Gaspar Ruiz-Canela Wangthong (Tailandia), 22 jul (EFE).- Una pequeña celda sin aire acondicionado y levantarse antes del alba no parecen las vacaciones ideales, pero son las incomodidades que cientos de turistas eligen para practicar meditación en los templos budistas de Tailandia.
Muchos de ellos son jóvenes que cuelgan las camisetas de tirantes y los bañadores durante siete o diez días para someterse a la estricta y recatada disciplina monacal que exige la práctica de la meditación.
Aunque la mayoría suele terminar los cursos con una sensación de serenidad y paz mental, también hay quienes no sobrellevan bien las privaciones o, simplemente, se marchan del templo antes de terminar la instrucción.
«El primer día alguien me quitó el cojín para meditar, mientras que otros tenían hasta cinco», explica a Efe Alberto, un expatriado español que decidió dedicar diez días de sus vacaciones a practicar meditación en el templo Suan Mokkh, en la sureña provincia de Surat Thani.
Los meditadores de este templo, situado en un paraje natural de frondosa vegetación, viven rodeados por las túnicas azafrán de los monjes y las figuras doradas de los budas.
Un sonido de campaña despierta a las cuatro de la madrugada a los estudiantes, quienes duermen sobre camas de madera en pequeñas celdas con barrotes en las ventanas.
«Por la noche cerraban la puerta con llave.
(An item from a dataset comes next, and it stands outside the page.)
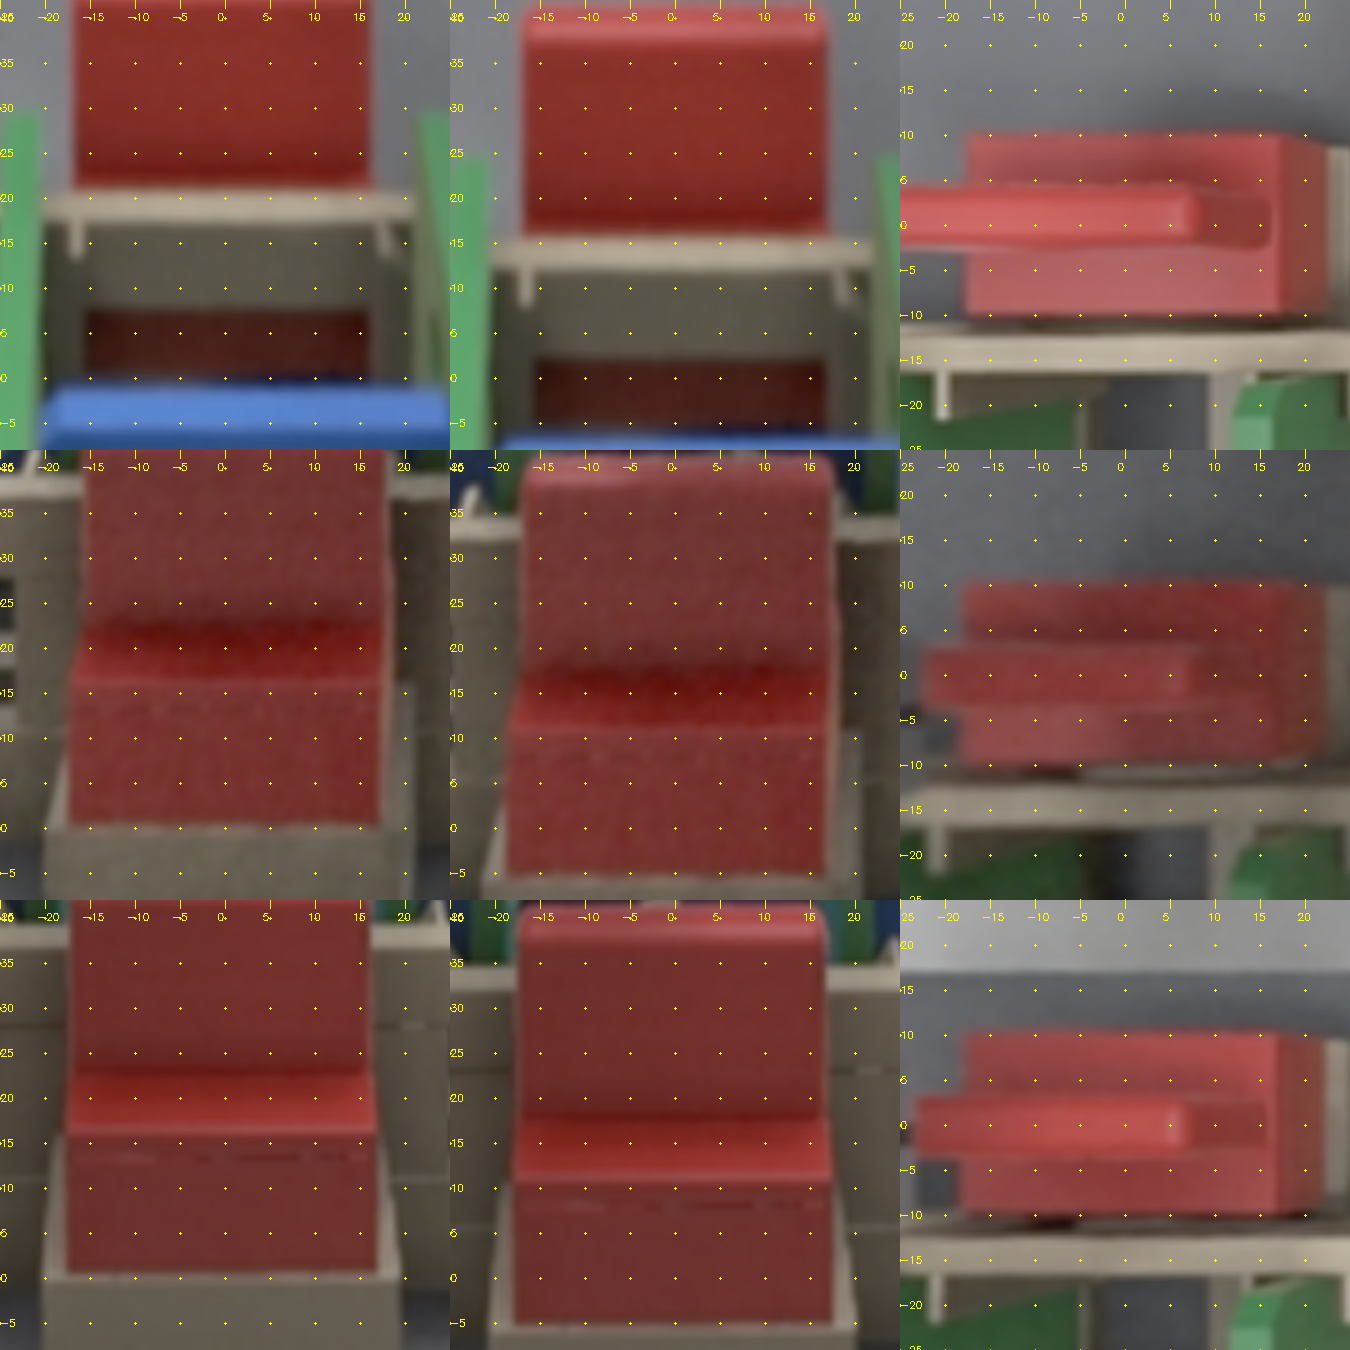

Y si no escuchabas la campana en la primera llamada, también te quedabas encerrado hasta la hora del desayuno, dos horas más tarde», relata Alberto, de 34 años.
«Decían que era por nuestra seguridad, pero imagina que hay un incendio», se queja.
Al ingresar en el templo, los estudiantes firman un documento en el que se comprometen a pasar diez días en silencio, que sólo pueden romper para resolver algún problema con la dirección, y llevar una vida frugal, con sólo dos comidas diarias antes del mediodía.
No se permite beber alcohol, ni fumar, ni teléfonos móviles, ni libros, y los chicos y las chicas viven separados para evitar el contacto con el sexo opuesto.
Al quinto día, Alberto decidió marcharse porque se encontraba incómodo con el resto de los meditadores, que, en su opinión, actuaban de forma egoísta y no cumplían las normas.
«Los responsables del templo hicieron todo lo posible para que no me marchara, me dijeron que no me encontraba estable emocionalmente y, cuando los convencí, tuve que esperar dos días hasta que me devolvieron mi pasaporte y mis objetos personales», afirma.
Otros meditadores con mejores experiencias aseguran que cuando terminan el curso afrontan la vida con optimismo y los problemas, con más tranquilidad.
«Ya sé que contado así suena a tortura china, pero yo repetiría, la experiencia», asegura Carmen, que también pasó por este templo.